Play The Way You Want
As someone who tends to prefer more strict class based systems in games, Cyberpunk 2077’s sort of hybrid between picking a spec and rewarding generalization is super interesting to me. Attribute requirements sort of gate you from full blown free-form generalism, but the way skills are leveled (by usage) allows you to play the way you want and level up reward tracks for those skills in the process. If you like to stealth kill here and there, you’ll gain experience in stealth, which can reward you with skill points that you can go and spend in entirely different focuses, like handguns.
THE BAD
Style Over Stats…Oh, Wait
CDPR beat us over the head for years with the incredible range of style options available in the game, but then gave us a leveled loot system that encourages constant replacement of gear, without any sort of transmog system to go with it. You can’t even hide your hat! I’ve played random indie games that feature Hide Helmet options, even in games that aren’t big, sweeping narrative RPGs. I won't mine words, this is a huge fail on CDPR’s part.
Crafting is Underwhelming
Tying into the previous issue, it’s possi ble to upgrade gear you do like to keep up with your progression, but it’s not easy to engage with and requires a ton of investment in the Technical attribute to really get a lot out of. You can’t even craft Legendary items at all unless you’ve invested a full 18 attribute points into Technical. Materials aren’t easy to come by, either. You can spend all this time crafting an item and then just pick up some random thing off the floor that’s better. Doesn’t feel great.
The Beauty is a Façade
Night City is beautiful, for sure, but it’s only skin deep. Cyberpunk 2077 features a vast open world, but there isn’t a whole lot to do in it. Interactivity with the environment or its characters is extremely basic and there aren’t even fun side activities to participate in. This sort of open world would’ve fared better over a decade ago, but today its competing with the likes of games in the GTA series and RDR2 and it just doesn’t stack up as a living, breathing city.
THE UGLY
Performance Nightmare
I weep for my console friends, but things aren’t so much better in PC land, either. My system features a 9900K, 32GB of RAM and an overclocked GeForce RTX 3090 and (first world problems here) I still dip into the 50s regularly with all settings cranked on an ultrawide resolution of 3840x1620. Tweaking options doesn’t help a ton either unless I fully disable ray tracing. The game is definitely playable all cranked at a 1440P resolution, but I should hope so with a 3090 powering it.

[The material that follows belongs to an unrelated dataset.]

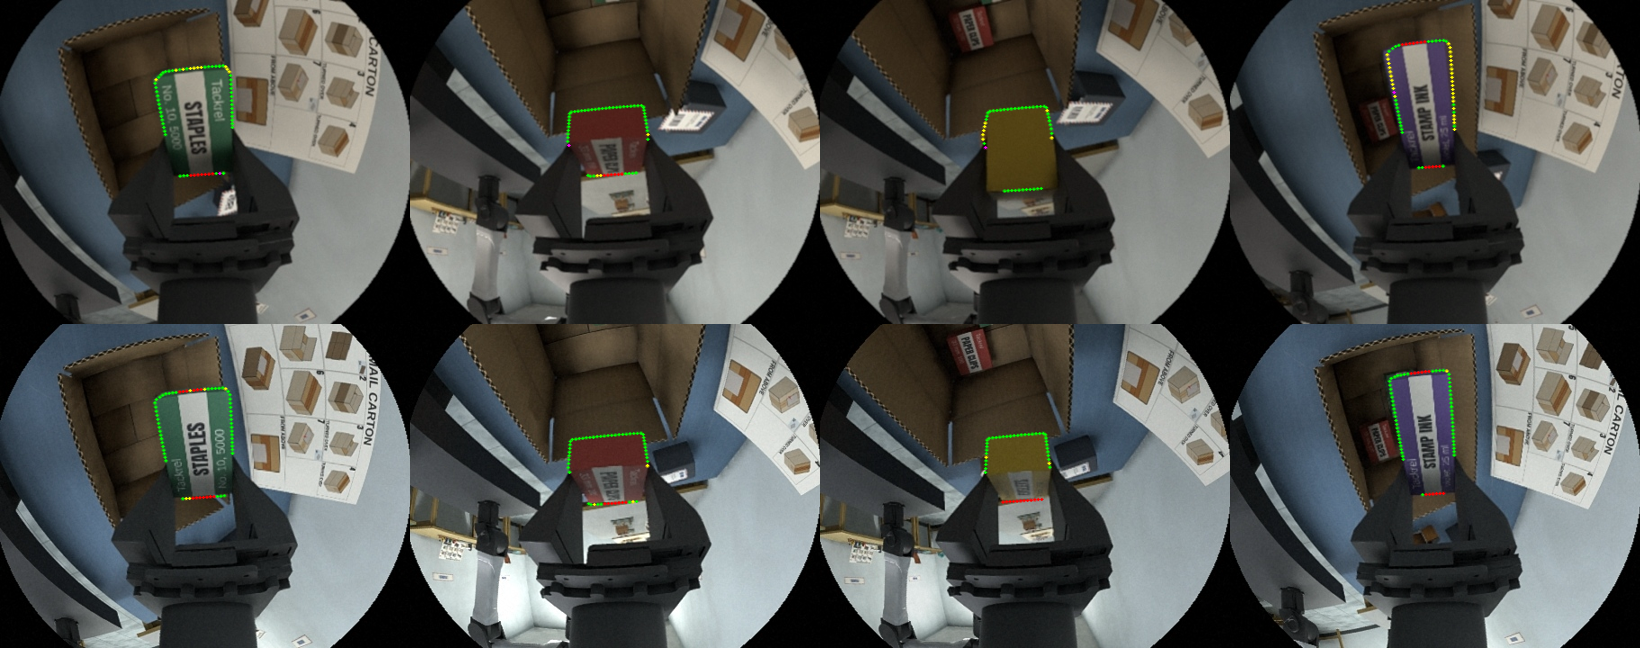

I have friends with good, but much less beefy systems having to deal with playing the game at much lower settings and with worse performance. CP2077 may be a bleeding edge game, but it is clearly not optimized well at all.
THE BUGS, OH, THE BUGS!
I’m going to just go and say it: Cyberpunk 2077 often feels like an Early Access title with the amount of bugs and outright crashes I’ve experienced. I played The Witcher at launch so I remember this sort of CDPR nightmare well, but the studio has come a long way since then. When it comes to bugs and performance, CP2077 feels like a regression to The Witcher era of CDPR as a small, fledgling studio, not a game that has been in the cooker for eight years. I didn’t set myself up with insane expectations, but I expected the game to at least be a lot more stable and well-functioning than it is. If I hadn’t been waiting as long as I have for this game to come out, I would legitimately put the game down now and wait for the Enhanced Edition update that is surely going to be released in a year from now.